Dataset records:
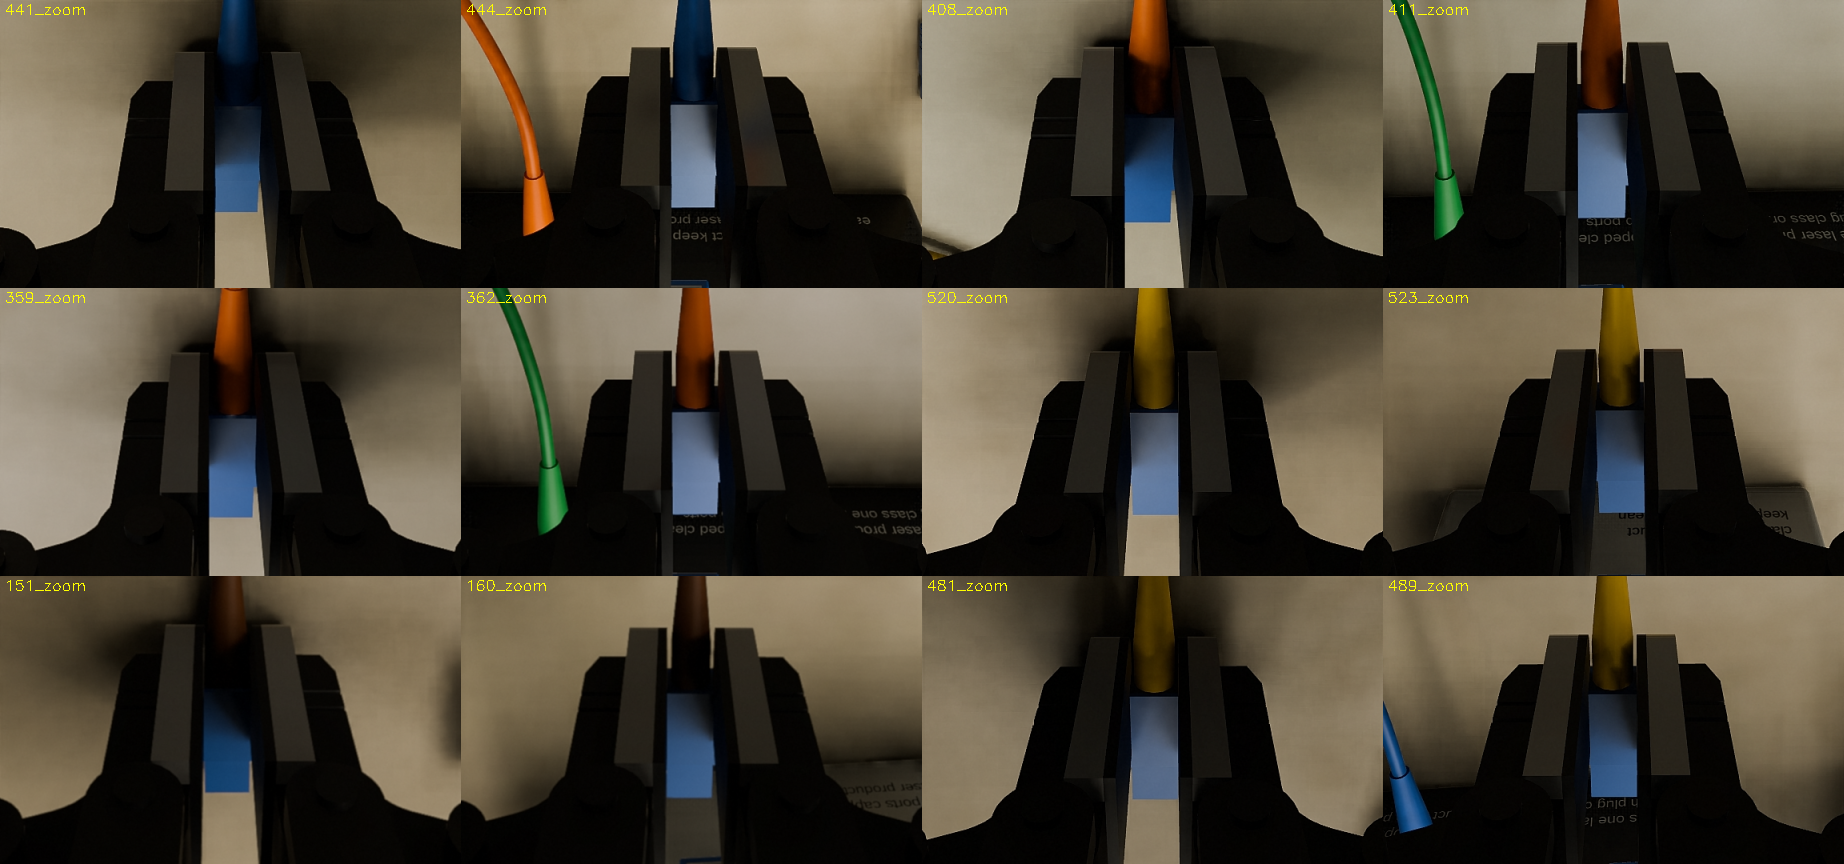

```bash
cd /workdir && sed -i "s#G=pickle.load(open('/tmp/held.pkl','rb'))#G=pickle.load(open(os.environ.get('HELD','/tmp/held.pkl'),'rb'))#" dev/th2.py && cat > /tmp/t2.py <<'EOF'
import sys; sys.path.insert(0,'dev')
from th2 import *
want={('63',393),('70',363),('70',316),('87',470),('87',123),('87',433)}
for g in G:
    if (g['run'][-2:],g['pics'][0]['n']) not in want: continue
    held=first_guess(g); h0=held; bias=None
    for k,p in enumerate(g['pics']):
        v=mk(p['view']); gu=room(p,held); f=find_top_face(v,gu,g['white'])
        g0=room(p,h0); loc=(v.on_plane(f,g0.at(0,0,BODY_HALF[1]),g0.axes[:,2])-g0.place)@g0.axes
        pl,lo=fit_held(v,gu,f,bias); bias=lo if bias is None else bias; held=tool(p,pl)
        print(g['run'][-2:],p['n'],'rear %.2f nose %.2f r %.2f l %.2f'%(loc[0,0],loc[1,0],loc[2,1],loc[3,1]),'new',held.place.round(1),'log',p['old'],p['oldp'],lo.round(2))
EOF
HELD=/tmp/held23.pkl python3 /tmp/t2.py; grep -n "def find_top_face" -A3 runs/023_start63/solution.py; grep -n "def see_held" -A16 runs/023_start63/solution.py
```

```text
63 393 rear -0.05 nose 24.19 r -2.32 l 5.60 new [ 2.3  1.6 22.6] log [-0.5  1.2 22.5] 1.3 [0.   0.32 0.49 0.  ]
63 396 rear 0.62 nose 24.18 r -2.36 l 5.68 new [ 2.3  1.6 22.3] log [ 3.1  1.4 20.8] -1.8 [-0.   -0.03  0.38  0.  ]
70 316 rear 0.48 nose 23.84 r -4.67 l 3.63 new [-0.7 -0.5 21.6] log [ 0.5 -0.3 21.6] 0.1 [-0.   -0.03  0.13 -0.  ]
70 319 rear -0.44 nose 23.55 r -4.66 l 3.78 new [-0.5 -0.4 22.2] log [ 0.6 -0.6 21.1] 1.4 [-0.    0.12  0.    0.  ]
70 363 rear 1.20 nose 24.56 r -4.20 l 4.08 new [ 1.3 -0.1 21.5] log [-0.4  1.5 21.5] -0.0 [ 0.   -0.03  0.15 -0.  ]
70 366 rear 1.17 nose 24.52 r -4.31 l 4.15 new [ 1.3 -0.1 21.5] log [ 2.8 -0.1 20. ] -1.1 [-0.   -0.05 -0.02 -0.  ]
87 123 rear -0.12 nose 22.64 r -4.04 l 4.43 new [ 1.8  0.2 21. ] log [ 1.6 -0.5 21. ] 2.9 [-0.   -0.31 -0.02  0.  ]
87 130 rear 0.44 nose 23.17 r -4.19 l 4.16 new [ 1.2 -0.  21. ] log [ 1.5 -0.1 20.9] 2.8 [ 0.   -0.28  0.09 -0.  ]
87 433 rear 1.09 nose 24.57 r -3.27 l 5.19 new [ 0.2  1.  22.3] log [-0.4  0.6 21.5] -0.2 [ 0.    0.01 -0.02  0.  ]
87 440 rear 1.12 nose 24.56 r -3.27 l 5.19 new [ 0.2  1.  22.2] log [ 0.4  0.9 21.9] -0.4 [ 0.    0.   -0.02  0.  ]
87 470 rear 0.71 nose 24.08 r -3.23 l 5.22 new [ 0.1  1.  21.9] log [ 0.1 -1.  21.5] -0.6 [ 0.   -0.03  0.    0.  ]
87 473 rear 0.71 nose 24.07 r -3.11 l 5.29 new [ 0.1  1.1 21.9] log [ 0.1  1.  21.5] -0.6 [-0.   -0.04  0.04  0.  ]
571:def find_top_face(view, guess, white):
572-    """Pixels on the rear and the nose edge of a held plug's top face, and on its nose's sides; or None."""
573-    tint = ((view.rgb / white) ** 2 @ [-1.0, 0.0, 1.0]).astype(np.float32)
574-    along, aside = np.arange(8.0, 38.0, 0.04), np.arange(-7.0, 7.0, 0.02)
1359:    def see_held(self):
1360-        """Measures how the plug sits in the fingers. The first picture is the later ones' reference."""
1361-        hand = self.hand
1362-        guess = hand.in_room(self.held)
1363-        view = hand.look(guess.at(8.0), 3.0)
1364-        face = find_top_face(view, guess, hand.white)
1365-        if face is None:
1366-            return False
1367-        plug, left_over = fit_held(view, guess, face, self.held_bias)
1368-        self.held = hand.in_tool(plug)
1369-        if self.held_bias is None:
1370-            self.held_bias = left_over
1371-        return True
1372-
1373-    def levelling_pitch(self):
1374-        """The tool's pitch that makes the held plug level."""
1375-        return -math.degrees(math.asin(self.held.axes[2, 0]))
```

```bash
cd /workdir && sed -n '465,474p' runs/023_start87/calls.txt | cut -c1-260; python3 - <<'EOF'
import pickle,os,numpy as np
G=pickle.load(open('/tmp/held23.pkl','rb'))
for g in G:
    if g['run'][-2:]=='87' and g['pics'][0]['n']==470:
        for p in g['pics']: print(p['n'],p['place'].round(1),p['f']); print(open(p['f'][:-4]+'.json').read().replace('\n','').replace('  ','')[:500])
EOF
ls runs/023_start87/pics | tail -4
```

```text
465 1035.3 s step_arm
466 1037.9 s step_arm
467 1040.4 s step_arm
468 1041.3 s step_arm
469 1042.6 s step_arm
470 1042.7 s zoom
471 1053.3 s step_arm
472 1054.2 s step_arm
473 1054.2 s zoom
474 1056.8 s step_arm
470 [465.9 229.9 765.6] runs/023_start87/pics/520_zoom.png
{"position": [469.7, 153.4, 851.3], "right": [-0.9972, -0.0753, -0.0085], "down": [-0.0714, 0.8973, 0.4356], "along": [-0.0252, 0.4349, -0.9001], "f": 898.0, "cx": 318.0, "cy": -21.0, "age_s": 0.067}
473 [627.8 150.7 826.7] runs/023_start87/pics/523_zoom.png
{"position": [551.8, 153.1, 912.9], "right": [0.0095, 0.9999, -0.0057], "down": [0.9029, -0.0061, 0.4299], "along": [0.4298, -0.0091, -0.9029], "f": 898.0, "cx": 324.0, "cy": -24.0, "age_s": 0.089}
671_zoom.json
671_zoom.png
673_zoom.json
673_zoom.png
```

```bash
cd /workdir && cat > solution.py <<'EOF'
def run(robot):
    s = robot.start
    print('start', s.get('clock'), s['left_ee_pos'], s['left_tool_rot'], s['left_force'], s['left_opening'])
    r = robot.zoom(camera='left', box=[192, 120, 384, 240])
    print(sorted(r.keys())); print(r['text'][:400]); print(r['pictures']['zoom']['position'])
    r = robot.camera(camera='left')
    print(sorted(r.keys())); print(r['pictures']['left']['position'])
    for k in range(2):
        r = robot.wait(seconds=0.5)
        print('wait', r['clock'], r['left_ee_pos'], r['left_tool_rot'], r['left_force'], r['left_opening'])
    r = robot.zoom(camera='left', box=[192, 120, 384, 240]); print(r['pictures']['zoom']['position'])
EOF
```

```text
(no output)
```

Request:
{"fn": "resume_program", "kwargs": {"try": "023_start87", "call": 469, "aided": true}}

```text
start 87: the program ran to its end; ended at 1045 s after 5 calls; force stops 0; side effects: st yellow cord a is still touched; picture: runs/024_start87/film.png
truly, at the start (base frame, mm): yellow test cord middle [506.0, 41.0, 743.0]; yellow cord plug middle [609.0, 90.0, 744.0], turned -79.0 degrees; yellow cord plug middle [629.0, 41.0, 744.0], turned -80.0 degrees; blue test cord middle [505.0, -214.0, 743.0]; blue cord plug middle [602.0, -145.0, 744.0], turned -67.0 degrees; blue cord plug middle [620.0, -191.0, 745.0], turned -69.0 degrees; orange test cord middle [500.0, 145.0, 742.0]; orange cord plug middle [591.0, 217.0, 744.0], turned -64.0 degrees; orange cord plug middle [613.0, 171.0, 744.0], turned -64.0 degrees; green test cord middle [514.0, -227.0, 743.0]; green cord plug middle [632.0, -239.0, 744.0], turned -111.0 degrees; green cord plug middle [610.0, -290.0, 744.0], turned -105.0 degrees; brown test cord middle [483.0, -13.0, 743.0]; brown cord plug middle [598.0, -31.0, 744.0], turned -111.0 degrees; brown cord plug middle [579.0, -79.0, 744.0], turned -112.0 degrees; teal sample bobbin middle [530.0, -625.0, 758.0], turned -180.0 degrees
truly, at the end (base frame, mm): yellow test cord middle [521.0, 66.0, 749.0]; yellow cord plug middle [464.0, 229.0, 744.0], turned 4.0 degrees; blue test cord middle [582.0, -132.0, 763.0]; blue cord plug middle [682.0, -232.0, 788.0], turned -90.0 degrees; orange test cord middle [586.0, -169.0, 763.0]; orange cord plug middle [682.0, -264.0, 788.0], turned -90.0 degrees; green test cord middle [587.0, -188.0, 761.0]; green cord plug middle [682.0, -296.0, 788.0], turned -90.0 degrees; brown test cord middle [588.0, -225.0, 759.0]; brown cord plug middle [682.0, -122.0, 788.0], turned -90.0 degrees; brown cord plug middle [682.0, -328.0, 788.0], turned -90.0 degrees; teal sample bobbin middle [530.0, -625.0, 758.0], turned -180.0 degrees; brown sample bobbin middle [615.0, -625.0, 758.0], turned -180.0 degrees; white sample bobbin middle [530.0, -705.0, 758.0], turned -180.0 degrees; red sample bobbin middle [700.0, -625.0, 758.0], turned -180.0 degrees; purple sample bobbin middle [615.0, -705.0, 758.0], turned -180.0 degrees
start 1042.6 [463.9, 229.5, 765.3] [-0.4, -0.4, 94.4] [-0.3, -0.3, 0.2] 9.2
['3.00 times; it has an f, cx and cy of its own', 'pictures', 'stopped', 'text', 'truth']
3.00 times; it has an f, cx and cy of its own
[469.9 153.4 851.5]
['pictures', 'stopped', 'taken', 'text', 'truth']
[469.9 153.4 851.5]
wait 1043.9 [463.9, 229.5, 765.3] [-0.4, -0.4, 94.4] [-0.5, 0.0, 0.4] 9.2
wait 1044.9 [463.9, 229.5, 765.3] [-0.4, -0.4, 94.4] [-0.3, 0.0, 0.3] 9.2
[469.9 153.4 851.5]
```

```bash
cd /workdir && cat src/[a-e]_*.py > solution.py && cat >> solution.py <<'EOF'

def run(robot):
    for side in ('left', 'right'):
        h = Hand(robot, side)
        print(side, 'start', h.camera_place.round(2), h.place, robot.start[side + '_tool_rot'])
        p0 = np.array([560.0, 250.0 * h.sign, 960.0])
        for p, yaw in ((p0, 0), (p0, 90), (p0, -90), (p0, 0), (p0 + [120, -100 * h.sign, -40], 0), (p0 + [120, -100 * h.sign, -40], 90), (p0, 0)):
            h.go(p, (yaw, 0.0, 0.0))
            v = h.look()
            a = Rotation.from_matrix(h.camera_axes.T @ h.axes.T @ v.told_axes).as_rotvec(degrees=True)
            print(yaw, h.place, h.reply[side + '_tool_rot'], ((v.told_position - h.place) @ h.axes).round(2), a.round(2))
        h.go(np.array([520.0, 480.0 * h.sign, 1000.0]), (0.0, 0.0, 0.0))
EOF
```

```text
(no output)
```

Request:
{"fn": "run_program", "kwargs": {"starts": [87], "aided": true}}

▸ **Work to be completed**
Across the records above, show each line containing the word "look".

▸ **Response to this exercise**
1363-        view = hand.look(guess.at(8.0), 3.0)
            v = h.look()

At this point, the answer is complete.